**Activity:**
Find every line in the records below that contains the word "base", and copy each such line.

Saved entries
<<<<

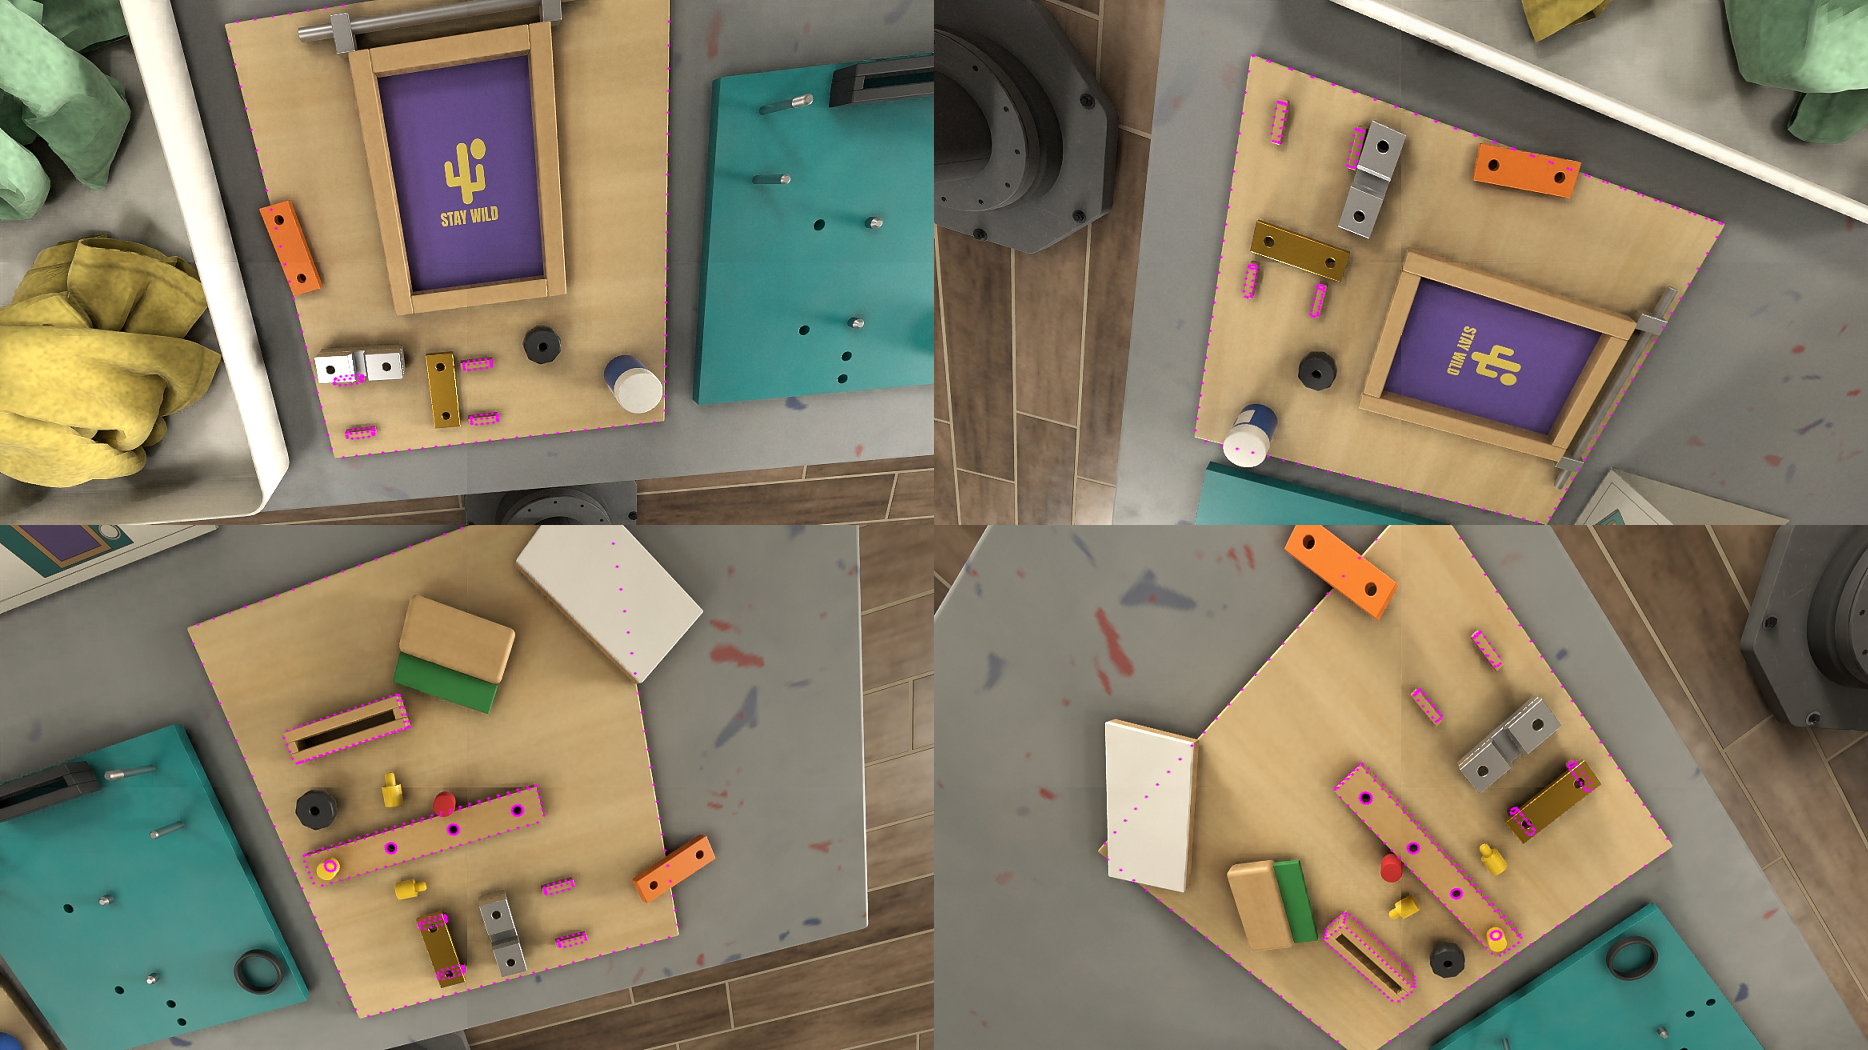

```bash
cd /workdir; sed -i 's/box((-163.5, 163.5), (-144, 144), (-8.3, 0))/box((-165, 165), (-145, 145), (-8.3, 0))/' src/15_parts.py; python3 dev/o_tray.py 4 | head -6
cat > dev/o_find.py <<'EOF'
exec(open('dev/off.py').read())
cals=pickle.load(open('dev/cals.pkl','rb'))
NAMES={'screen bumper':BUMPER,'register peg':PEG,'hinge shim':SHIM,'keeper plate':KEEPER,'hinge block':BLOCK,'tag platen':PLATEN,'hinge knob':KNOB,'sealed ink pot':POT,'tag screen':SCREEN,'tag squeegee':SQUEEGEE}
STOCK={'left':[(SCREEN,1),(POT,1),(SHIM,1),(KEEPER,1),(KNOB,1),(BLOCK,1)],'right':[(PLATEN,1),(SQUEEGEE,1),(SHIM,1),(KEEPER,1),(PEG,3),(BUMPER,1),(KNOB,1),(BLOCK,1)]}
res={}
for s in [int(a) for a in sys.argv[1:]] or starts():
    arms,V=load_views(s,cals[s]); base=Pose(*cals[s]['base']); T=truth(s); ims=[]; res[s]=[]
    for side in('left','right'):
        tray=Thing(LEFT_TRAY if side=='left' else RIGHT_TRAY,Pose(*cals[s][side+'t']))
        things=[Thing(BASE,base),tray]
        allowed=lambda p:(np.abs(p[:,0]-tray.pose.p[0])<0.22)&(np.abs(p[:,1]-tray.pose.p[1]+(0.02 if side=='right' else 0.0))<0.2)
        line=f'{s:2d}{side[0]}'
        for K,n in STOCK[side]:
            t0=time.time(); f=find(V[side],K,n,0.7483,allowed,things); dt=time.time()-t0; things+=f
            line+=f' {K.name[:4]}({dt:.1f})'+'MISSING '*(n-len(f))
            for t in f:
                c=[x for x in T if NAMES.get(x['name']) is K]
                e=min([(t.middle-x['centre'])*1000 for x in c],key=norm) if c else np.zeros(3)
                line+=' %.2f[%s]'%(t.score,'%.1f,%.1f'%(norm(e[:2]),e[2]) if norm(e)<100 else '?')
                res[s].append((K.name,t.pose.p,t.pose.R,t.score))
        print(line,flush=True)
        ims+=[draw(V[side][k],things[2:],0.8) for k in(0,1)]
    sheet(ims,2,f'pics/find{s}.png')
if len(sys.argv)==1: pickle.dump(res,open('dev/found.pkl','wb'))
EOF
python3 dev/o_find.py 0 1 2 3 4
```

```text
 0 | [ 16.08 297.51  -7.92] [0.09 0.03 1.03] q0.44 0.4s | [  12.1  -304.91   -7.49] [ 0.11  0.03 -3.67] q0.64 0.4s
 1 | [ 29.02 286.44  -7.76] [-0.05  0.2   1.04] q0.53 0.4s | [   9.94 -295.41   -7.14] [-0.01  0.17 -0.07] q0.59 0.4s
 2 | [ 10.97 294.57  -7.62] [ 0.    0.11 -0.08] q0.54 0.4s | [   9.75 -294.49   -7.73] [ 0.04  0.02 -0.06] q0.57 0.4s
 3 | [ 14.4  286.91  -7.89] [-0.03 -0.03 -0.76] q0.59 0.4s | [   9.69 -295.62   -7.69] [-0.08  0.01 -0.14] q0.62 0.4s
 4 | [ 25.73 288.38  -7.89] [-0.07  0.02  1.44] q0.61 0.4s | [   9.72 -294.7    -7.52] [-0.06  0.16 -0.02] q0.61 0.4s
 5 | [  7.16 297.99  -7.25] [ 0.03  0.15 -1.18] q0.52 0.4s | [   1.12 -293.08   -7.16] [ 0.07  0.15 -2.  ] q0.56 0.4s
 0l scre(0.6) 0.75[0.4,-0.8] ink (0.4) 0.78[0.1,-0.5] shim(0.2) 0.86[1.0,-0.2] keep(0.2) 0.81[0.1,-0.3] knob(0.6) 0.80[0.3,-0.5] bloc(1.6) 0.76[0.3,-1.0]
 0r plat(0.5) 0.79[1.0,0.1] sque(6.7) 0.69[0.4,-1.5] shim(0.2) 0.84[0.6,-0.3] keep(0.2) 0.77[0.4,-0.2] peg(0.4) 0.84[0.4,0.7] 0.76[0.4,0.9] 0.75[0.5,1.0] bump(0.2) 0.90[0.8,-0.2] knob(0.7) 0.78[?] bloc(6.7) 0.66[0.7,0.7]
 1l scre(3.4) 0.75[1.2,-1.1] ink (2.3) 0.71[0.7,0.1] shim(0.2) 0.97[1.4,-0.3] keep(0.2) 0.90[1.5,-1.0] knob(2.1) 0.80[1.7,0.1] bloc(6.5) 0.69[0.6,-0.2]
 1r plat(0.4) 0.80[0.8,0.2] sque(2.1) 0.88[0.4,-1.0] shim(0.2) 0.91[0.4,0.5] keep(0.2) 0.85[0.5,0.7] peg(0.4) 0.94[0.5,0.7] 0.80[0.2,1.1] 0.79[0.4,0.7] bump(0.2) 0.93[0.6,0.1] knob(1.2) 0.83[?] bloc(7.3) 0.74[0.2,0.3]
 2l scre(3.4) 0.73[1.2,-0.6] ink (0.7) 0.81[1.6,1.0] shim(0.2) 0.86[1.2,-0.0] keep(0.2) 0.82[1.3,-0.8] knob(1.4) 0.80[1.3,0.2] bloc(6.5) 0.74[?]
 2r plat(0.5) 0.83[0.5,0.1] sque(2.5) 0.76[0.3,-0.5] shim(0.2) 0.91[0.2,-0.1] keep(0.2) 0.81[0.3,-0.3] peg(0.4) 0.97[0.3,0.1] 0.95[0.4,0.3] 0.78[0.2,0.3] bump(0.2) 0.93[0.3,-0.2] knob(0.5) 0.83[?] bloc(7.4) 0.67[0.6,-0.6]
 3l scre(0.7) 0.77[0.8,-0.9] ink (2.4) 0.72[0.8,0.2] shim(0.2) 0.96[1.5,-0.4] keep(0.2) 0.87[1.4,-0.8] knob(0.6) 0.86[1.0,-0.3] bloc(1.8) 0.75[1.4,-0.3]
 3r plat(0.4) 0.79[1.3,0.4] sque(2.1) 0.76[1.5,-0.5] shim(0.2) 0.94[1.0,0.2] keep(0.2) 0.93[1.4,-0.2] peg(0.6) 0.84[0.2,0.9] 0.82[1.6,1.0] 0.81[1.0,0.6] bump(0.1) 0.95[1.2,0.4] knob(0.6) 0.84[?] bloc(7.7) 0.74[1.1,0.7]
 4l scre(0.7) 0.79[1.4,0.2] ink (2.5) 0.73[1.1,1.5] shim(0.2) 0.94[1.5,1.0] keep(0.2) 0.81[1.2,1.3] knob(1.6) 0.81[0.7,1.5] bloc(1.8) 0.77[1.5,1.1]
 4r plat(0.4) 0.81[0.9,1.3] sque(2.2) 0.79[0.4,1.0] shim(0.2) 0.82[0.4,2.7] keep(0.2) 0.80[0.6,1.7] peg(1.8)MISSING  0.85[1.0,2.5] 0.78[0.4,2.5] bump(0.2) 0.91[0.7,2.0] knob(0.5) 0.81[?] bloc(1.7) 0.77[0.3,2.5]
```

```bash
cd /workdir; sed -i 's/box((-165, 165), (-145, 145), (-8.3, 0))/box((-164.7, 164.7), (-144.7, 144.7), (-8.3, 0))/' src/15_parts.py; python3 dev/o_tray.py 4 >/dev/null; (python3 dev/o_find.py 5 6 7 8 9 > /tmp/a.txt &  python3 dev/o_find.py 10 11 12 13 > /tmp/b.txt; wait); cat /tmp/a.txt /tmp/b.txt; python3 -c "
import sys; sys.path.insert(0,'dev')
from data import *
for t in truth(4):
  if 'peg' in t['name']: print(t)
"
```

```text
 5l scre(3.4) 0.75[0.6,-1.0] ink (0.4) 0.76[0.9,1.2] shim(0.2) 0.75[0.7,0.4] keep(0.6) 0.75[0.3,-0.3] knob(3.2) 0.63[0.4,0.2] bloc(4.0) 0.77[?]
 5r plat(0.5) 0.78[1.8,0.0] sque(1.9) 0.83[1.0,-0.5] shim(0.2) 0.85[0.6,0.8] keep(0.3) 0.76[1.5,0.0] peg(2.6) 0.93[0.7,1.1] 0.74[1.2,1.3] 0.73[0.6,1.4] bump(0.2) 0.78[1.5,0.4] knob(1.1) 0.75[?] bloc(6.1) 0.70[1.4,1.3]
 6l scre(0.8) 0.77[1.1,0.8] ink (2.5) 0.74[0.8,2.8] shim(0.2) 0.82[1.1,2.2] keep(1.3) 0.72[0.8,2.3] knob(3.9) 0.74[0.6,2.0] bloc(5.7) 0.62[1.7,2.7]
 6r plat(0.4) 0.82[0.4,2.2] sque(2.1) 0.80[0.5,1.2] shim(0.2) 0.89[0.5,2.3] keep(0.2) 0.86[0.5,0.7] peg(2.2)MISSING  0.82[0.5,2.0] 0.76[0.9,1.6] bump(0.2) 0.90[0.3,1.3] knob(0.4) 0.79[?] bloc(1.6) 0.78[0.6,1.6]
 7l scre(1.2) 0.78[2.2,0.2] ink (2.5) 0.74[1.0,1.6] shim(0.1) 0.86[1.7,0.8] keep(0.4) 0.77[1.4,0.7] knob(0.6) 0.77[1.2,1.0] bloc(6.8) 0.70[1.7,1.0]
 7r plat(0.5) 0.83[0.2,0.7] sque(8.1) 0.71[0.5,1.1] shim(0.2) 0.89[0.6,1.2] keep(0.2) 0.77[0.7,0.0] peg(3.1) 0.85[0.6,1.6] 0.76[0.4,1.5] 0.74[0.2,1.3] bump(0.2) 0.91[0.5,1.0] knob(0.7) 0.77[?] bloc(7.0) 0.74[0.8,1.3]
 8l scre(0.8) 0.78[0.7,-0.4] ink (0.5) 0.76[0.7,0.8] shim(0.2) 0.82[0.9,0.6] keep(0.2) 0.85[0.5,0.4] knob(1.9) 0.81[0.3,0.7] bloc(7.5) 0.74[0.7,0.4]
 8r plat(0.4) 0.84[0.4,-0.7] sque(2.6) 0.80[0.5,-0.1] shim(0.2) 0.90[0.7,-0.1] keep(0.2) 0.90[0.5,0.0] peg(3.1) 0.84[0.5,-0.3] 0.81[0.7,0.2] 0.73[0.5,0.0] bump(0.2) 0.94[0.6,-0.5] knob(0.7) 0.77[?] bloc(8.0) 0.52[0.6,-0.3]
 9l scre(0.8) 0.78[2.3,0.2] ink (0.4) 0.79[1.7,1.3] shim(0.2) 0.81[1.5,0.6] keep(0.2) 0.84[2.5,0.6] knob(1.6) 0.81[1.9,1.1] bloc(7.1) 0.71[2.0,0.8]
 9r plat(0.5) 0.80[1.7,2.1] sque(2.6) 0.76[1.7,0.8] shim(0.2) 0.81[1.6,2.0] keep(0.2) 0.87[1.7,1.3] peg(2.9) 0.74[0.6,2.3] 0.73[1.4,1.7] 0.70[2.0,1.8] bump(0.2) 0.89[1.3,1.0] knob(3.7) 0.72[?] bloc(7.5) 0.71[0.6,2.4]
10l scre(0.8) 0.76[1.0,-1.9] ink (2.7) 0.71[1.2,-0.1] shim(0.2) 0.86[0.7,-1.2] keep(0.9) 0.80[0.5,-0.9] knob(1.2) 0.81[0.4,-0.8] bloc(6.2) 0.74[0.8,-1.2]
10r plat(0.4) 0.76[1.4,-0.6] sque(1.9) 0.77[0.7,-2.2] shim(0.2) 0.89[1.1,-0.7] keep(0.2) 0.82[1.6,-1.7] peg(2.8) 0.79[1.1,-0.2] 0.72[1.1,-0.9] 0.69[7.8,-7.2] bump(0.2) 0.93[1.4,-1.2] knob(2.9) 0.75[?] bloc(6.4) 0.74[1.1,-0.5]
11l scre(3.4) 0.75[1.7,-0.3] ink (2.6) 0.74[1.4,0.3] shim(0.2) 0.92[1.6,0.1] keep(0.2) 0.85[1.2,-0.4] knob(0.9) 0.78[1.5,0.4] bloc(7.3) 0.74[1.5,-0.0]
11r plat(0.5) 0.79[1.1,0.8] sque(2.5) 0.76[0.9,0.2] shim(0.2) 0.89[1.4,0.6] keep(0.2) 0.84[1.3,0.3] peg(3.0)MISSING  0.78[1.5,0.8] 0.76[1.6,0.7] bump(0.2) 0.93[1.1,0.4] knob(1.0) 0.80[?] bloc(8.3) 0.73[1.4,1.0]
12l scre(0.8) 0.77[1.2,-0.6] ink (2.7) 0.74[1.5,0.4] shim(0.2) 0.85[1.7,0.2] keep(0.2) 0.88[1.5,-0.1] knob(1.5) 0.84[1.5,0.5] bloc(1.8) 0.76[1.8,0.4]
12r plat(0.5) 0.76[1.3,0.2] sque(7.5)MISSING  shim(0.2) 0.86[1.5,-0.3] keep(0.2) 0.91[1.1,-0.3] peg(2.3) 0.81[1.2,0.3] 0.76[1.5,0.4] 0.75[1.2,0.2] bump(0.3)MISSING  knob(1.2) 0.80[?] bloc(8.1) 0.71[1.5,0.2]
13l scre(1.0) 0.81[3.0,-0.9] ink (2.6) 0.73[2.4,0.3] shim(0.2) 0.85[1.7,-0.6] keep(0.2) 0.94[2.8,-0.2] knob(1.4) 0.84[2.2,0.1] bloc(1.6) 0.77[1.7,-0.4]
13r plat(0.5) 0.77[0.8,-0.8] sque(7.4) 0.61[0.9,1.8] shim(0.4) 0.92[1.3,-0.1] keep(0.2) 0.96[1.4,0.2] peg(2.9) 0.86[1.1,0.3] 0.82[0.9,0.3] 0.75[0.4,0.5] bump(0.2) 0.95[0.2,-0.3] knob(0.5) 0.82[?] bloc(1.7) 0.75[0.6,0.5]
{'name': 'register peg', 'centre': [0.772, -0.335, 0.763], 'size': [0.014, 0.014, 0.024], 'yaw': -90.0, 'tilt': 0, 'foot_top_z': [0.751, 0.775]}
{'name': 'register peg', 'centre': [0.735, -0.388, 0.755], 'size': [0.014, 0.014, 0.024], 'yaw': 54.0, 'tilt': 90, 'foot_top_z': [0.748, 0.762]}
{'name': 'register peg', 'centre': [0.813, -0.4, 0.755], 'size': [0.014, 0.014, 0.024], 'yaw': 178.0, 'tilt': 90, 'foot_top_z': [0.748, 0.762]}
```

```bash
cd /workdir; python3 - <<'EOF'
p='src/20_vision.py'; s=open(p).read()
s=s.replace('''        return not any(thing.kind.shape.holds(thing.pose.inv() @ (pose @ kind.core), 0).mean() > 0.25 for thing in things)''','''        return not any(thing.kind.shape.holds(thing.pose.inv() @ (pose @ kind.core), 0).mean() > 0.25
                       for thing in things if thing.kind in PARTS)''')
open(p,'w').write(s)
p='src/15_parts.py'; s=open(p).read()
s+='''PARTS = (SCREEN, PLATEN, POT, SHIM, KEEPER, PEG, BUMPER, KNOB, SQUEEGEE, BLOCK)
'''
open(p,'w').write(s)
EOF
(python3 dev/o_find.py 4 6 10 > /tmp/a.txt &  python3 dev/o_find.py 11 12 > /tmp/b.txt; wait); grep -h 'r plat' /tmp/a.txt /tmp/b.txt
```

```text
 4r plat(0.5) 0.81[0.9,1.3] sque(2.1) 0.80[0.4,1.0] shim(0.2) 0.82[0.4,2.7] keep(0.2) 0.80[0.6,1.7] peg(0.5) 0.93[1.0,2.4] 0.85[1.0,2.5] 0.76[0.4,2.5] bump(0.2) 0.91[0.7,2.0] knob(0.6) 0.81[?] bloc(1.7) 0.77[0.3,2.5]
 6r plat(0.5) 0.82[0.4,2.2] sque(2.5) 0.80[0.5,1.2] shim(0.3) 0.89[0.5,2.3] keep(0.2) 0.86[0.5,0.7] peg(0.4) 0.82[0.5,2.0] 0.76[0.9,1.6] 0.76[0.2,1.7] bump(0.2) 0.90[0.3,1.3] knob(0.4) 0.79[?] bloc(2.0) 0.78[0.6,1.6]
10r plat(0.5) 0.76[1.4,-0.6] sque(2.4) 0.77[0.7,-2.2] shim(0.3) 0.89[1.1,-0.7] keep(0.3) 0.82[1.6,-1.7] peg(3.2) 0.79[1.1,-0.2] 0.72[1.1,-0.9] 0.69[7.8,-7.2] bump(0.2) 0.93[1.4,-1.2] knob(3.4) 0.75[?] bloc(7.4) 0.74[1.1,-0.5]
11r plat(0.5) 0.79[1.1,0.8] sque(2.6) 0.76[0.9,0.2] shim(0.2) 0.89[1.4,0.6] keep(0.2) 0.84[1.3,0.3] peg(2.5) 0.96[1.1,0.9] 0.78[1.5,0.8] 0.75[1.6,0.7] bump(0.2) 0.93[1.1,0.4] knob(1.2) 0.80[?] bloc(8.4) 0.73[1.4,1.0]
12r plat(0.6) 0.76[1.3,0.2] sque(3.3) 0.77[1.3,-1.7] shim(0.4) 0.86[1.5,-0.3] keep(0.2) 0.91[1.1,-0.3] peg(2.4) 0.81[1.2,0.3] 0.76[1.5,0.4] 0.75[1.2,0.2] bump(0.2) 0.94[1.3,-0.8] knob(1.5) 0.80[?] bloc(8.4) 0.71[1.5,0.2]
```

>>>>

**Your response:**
    arms,V=load_views(s,cals[s]); base=Pose(*cals[s]['base']); T=truth(s); ims=[]; res[s]=[]
        things=[Thing(BASE,base),tray]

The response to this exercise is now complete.